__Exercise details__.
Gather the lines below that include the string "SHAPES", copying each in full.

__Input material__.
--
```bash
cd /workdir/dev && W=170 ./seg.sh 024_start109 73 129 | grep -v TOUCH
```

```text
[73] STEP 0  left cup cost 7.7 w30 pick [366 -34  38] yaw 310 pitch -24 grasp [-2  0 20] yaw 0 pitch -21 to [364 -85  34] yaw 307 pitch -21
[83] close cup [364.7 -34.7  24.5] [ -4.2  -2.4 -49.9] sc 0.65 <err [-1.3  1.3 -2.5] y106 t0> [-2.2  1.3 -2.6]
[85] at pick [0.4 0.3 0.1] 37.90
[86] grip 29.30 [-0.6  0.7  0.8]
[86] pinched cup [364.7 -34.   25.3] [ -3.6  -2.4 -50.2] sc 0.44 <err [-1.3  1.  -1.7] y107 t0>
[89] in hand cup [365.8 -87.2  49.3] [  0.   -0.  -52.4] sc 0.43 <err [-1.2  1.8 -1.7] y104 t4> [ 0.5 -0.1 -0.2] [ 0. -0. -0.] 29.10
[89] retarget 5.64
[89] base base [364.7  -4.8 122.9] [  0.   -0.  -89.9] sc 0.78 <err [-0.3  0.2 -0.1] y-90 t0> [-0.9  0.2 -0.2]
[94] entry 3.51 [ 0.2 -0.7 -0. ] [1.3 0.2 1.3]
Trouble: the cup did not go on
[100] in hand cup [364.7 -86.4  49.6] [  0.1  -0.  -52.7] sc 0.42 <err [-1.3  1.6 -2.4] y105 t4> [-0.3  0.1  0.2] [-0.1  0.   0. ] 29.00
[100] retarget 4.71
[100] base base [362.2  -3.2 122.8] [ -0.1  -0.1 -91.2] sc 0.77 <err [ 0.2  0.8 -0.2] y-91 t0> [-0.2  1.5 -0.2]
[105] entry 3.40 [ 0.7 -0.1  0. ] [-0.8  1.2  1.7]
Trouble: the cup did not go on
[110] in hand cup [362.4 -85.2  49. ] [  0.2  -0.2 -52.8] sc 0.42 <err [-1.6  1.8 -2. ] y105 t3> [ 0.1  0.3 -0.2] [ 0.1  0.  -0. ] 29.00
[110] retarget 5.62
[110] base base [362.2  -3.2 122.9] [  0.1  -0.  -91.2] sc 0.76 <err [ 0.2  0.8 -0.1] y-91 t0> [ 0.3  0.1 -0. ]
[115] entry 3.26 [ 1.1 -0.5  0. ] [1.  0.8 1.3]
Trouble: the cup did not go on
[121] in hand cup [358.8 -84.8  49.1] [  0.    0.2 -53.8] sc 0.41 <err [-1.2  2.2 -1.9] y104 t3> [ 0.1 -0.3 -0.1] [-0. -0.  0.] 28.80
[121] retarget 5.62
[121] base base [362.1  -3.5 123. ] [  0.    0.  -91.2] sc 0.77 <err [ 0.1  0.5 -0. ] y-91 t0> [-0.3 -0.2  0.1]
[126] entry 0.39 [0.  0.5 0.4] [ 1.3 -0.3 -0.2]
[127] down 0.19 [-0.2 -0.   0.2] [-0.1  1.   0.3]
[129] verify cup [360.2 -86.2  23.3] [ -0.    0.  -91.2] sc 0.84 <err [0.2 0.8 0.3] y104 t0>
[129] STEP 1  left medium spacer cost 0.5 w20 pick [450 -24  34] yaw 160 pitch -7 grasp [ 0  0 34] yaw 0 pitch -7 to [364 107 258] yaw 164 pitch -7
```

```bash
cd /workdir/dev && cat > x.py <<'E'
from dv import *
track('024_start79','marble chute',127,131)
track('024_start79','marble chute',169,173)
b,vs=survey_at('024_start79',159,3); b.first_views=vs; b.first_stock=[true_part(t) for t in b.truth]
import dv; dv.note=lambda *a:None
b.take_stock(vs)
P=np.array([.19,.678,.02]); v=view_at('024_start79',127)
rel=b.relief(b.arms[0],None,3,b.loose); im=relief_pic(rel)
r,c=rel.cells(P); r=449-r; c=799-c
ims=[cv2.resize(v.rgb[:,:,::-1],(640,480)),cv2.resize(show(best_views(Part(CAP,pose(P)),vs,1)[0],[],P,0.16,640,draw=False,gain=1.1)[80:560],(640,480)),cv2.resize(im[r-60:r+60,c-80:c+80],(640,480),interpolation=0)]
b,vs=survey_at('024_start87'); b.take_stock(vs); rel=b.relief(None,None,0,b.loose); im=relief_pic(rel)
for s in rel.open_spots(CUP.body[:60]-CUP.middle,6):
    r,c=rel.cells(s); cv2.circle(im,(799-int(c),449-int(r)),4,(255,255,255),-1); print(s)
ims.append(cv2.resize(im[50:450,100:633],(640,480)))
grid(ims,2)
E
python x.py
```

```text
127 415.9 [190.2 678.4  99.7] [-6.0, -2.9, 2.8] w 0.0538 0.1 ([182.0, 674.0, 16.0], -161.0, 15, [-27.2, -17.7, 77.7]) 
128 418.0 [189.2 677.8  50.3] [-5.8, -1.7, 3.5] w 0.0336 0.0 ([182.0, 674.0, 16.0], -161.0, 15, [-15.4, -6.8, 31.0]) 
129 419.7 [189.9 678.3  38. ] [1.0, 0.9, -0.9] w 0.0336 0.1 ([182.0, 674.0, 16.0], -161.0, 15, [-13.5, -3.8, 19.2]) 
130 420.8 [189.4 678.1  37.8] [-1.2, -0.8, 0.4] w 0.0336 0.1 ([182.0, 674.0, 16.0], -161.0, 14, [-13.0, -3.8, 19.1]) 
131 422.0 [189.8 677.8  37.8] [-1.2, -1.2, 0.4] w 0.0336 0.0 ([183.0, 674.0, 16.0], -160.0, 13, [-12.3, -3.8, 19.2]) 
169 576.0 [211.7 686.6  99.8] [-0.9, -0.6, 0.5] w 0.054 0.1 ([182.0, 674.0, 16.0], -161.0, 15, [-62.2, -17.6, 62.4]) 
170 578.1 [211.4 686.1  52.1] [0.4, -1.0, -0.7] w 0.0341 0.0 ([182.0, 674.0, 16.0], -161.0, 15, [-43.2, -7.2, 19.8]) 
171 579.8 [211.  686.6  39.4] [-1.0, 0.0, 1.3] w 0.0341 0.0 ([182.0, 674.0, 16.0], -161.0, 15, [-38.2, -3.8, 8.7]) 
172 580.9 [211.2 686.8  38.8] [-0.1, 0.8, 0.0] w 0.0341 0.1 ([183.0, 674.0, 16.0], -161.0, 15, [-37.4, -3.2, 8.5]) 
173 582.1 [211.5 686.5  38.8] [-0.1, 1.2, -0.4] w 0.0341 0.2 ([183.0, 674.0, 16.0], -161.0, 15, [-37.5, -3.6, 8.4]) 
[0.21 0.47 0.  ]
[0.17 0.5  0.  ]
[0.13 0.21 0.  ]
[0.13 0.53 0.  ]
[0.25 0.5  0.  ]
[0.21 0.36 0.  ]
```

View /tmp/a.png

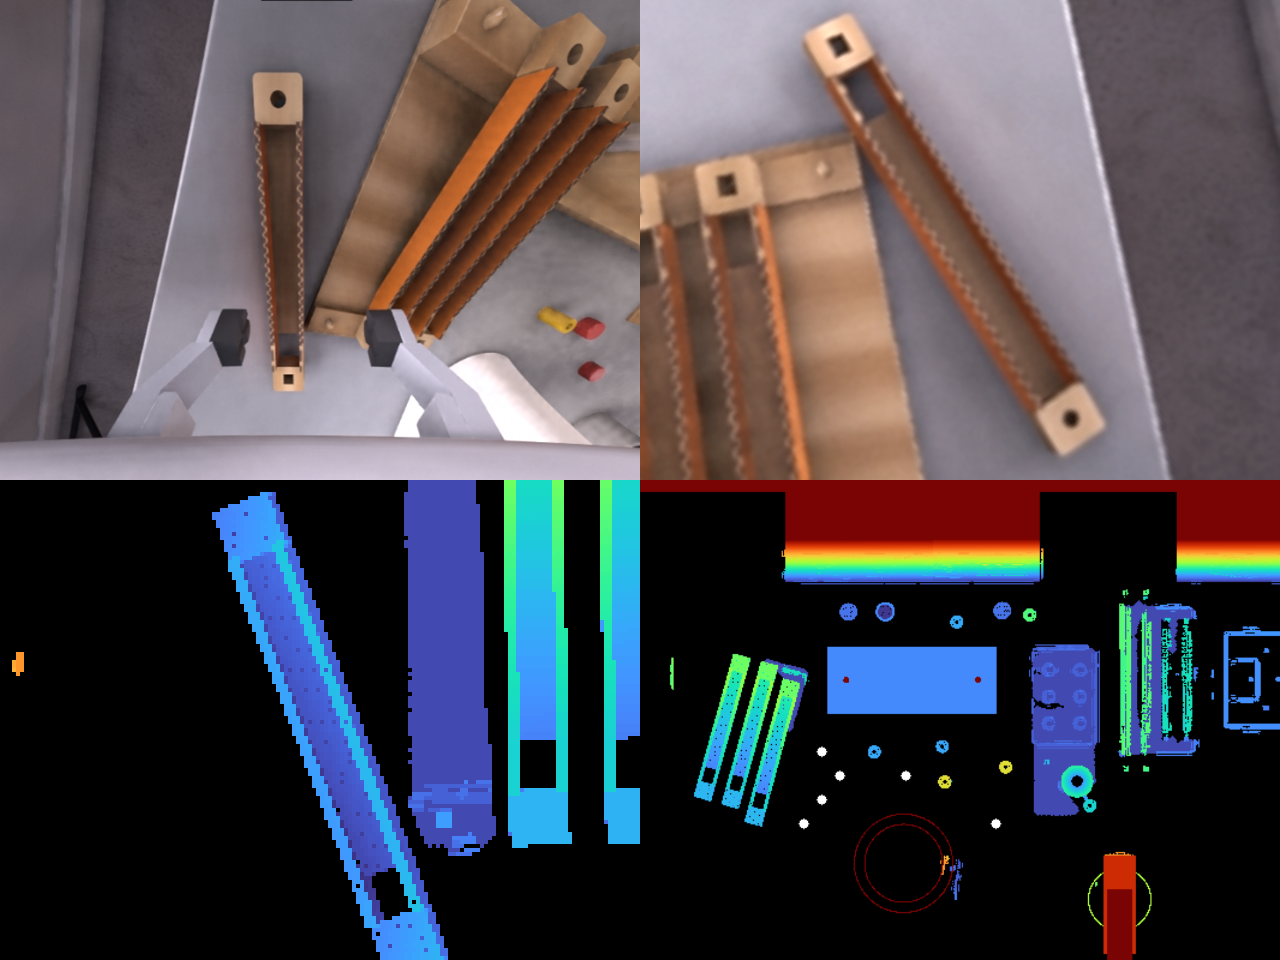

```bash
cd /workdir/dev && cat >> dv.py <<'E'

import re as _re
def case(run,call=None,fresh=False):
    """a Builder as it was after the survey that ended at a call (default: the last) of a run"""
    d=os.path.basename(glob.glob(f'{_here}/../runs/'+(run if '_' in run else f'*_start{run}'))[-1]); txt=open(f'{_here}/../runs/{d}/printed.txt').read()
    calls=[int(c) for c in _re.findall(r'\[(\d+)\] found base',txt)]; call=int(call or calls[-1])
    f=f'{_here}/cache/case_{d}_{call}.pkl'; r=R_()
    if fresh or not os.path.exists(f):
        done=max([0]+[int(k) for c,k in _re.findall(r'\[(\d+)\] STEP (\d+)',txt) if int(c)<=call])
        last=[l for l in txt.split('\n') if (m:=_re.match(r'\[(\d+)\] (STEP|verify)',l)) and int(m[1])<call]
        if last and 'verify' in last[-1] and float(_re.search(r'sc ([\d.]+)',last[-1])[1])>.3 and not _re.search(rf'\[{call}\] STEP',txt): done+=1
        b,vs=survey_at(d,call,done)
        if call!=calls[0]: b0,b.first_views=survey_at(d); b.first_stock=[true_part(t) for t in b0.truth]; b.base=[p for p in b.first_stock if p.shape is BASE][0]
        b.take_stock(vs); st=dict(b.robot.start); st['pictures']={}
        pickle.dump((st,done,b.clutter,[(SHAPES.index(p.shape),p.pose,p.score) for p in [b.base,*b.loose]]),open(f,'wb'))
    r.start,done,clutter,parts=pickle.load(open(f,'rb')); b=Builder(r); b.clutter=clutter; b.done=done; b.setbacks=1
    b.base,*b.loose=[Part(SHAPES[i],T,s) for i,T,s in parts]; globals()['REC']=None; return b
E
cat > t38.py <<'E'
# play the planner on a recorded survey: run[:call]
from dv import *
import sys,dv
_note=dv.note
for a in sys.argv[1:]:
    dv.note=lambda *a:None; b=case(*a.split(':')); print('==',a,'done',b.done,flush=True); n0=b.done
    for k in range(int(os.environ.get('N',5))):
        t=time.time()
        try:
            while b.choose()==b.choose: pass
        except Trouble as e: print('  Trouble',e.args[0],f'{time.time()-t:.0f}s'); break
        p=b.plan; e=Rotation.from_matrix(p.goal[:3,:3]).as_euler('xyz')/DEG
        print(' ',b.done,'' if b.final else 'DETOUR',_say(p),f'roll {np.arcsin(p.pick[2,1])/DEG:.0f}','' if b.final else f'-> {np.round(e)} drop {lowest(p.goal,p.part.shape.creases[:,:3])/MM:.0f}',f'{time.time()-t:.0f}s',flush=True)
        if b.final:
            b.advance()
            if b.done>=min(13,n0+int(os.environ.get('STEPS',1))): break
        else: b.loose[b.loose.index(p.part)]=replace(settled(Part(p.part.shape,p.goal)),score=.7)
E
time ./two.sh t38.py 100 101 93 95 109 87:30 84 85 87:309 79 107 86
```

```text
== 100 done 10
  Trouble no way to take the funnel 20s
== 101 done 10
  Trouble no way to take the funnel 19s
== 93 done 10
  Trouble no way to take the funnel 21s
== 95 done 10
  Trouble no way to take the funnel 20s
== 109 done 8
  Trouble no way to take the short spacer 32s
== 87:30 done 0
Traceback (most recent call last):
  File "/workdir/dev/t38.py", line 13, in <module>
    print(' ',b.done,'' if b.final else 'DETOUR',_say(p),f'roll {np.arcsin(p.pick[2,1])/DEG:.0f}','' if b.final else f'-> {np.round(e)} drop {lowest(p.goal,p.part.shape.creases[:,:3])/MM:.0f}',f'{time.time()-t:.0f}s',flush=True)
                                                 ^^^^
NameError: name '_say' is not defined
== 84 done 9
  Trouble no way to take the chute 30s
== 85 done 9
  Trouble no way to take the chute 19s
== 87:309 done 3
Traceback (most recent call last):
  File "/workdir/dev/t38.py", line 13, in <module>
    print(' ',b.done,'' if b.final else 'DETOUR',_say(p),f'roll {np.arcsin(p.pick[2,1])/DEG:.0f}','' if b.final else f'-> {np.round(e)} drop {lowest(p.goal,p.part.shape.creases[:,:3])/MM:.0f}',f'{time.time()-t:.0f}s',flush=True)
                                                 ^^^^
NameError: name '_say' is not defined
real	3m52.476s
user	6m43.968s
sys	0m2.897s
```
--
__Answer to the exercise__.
        pickle.dump((st,done,b.clutter,[(SHAPES.index(p.shape),p.pose,p.score) for p in [b.base,*b.loose]]),open(f,'wb'))
    b.base,*b.loose=[Part(SHAPES[i],T,s) for i,T,s in parts]; globals()['REC']=None; return b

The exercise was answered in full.